How to force MySQL to connect by TCP instead of a Unix socket?

In Linux and other *nixes, MySQL will assume you want to use a socket if you connect to the host "localhost" (which would be the default hostname).

You can override this in 3 ways: 1) Specify a different hostname like 127.0.0.1 (mysql -h 127.0.0.1) or your server's real hostname 2) Specify that you want to use TCP and not a socket (mysql --protocol tcp)

You can also easily make that the default my editing your my.cnf so it has this ([client] means any client:

[client]
protocol=tcp

You can see the full description of how MySQL decides how to connect here:

http://dev.mysql.com/doc/refman/5.5/en/connecting.html


Use an IP-binding to 127.0.0.1. That should activate a listening port on localhost. On the client side do not use localhost - use 127.0.0.1 instead. Many clients have an internal alias that makes them connect to the socket if you specify localhost as target.

MySQL is strange.


Isn't this really a client issue ? If using the mysql program You can use the --protocol switch. From the man page

 --protocol={TCP|SOCKET|PIPE|MEMORY}

       The connection protocol to use for connecting to the server. It is
       useful when the other connection parameters normally would cause a
       protocol to be used other than the one you want. For details on the
       allowable values, see Section 4.2.2, “Connecting to the MySQL
       Server”.

I just tried

mysql --protocol=TCP -u root -p

whilst monitoring port 3306 with tcpdump -i lo tcp port 3306 and I can see traffic whereas if I just run

mysql  -u root -p

I (correctly) see no traffic on port 3306.

EDIT:

Now that you tell us you are using DRUPAL, the solution is relatively easy.
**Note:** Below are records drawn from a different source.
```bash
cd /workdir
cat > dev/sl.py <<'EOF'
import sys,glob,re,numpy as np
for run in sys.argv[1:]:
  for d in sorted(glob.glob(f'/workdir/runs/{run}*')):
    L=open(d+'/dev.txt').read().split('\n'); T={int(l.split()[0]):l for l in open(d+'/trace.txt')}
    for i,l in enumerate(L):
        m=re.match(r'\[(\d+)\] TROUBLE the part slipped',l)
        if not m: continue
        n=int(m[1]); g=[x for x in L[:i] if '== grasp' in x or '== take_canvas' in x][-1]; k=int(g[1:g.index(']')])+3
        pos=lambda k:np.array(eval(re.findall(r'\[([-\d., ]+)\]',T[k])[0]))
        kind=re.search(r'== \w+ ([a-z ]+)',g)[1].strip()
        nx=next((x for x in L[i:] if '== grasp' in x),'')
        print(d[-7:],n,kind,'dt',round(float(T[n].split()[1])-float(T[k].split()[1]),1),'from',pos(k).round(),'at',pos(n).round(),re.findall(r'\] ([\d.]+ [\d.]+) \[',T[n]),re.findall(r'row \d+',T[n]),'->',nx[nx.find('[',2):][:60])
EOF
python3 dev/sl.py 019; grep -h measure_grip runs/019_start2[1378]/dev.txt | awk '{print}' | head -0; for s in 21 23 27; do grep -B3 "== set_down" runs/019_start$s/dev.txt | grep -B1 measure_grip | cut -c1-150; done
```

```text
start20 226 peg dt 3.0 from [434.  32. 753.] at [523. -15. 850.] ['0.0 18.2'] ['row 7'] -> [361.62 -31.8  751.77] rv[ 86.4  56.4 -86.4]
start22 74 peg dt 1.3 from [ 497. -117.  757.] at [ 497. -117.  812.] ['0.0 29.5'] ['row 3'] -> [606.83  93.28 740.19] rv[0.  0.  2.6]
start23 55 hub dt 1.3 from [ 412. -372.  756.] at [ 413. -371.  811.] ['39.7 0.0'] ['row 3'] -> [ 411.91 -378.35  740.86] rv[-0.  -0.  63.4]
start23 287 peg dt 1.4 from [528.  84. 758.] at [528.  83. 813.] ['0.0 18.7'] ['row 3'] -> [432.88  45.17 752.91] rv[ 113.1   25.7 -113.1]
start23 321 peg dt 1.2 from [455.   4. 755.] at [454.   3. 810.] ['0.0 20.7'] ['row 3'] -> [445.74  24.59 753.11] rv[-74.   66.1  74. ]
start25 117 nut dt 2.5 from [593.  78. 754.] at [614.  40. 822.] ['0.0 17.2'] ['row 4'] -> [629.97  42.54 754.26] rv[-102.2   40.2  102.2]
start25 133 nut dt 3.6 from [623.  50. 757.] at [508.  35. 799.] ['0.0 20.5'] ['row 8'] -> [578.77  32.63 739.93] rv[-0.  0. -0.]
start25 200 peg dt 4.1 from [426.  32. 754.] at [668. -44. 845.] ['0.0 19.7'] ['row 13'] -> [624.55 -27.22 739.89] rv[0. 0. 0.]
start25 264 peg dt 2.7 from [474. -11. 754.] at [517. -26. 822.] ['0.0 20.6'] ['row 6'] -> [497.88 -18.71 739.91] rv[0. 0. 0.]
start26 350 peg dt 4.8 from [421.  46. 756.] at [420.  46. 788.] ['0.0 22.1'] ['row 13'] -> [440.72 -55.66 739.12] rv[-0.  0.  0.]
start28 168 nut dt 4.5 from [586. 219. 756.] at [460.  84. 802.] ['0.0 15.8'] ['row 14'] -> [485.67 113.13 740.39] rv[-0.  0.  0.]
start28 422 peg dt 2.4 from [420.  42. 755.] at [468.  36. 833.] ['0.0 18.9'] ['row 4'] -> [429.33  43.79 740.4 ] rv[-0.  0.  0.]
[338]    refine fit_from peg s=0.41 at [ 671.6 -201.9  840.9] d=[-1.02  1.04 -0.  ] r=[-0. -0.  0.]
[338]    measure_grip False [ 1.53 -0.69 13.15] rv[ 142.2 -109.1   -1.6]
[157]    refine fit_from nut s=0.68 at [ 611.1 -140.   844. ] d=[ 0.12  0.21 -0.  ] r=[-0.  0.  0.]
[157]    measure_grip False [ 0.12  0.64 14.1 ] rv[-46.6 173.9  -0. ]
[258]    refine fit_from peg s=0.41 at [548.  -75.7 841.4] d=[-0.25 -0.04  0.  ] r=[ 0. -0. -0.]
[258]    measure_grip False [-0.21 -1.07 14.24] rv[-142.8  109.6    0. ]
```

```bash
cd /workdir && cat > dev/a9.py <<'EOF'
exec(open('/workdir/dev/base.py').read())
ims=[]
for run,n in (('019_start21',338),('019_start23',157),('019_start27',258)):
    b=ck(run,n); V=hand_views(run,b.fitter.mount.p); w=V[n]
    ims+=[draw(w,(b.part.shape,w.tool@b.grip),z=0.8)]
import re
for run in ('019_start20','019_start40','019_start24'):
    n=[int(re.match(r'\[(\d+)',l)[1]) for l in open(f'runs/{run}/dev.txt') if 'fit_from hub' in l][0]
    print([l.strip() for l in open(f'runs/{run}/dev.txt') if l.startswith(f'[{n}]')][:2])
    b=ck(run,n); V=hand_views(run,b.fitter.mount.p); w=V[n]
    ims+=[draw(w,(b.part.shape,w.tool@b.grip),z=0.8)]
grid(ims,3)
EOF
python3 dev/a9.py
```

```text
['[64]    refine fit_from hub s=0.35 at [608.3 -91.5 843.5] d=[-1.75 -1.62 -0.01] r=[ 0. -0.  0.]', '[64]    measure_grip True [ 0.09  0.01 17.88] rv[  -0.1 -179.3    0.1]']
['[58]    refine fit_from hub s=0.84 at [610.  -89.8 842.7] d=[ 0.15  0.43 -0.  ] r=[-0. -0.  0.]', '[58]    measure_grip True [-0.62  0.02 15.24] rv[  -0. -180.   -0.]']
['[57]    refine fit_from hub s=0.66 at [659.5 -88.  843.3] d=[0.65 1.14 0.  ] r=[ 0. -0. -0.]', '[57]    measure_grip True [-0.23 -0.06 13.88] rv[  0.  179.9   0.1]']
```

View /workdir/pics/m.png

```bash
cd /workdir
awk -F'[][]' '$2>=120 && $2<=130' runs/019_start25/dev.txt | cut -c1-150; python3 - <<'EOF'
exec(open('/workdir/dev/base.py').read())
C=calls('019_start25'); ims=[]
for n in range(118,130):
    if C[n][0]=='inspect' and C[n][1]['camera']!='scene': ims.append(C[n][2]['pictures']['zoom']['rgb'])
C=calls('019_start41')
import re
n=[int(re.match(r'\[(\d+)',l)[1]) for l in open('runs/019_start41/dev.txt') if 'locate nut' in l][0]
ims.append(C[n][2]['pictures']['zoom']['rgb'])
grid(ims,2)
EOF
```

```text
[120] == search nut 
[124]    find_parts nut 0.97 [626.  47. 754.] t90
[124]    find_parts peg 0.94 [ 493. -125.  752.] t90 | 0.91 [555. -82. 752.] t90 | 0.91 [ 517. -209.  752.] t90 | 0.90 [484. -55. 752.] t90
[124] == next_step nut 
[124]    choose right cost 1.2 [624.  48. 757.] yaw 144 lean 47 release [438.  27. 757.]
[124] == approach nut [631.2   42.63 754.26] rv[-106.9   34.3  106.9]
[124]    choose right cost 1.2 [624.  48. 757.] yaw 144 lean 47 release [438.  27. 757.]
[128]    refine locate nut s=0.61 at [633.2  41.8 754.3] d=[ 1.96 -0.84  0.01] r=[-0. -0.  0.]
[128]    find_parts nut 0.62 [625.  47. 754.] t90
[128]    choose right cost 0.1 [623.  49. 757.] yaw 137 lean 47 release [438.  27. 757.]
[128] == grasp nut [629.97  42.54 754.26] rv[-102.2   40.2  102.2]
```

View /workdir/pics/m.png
Go to sites/<sitename> or sites/default and edit the settings.php file

You will find a structure like this

$databases = array (
  'default' =>
  array (
    'default' =>
    array (
      'database' => 'databasename',
      'username' => 'databaseuser',
      'password' => 'databasepassword',
      'host' => 'localhost',
      'port' => '',
      'driver' => 'mysql',
      'prefix' => '',
    ),
  ),
);

Change the 'localhost' to '127.0.0.1' and save the file.


This may sound a little crazy

Try setting the socket file to an absolute path whose path resides on another machine

http://dev.mysql.com/doc/refman/5.0/en/server-options.html#option_mysqld_socket

Otherwise, you cannot bypass this default behavior because a socket file must exist for mysqld to communicate with.